Editorial

BR Needs Image Cleaning

It completes a bout of controversies and allegations of scandals rocking BR’s trains following the re-introduction of the Blue Train a few weeks ago. One would have wished that the recent scandals are dealt with and then life goes on, but it would seem the scandals with our trains are here to stay.

Unbearable to the mind is the thought of a train catching fire anytime. No one remembers the last time a Botswana train was reported to have caught fire while moving. This is probably a first in many decades.

It is a worrying development in that just the thought of the possibility of this disaster of a train catching fire, repeating itself, is enough to scare thousands of potential train users away from boarding the train, or seeing the train as a reliable mode of transport.One might argue that buses and cars do seldom catch fire while moving, but that has not scared people from buying cars or boarding buses.

With allegations rife of poor workmanships on the trains, who would not use the recent bad examples as indicators of something gone terribly wrong with the general mechanics of our trains or coaches!

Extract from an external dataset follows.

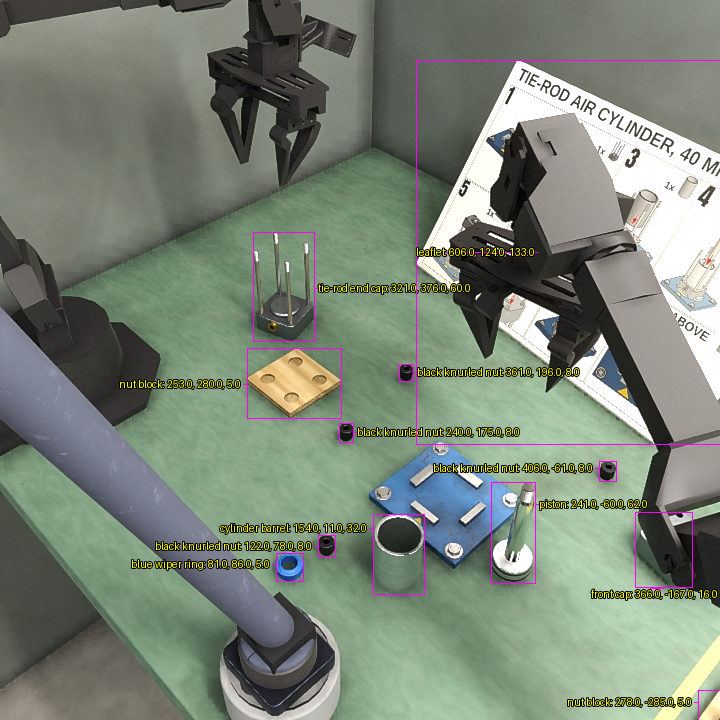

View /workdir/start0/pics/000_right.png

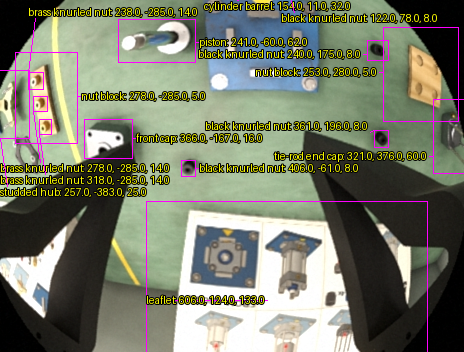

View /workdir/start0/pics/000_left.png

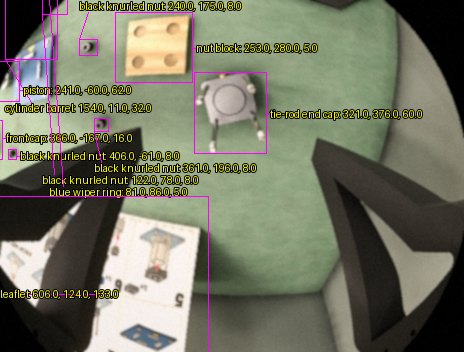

News of a burning train is the last thing you want to hear after scandals or allegations of corrupt deals, poor workmanships, which were soon followed by nasty incidents such as a train derailing at Ramotswa, electricity failure or electric fault with the first blue-train trip, and then another electricity fault, leading to a train catching fire!! There is no doubt Botswana Railways has a lot of cleaning up to do, its name has been tarnished by  a chain of events, all looking like they have to do with the consequences of inefficiencies inside the BR systems.

Surely, after we have experienced so much in so little time, would a commission of enquiry into the state of affairs at the trains’ company, be not the best thing to do as a matter of urgency, and those findings made public?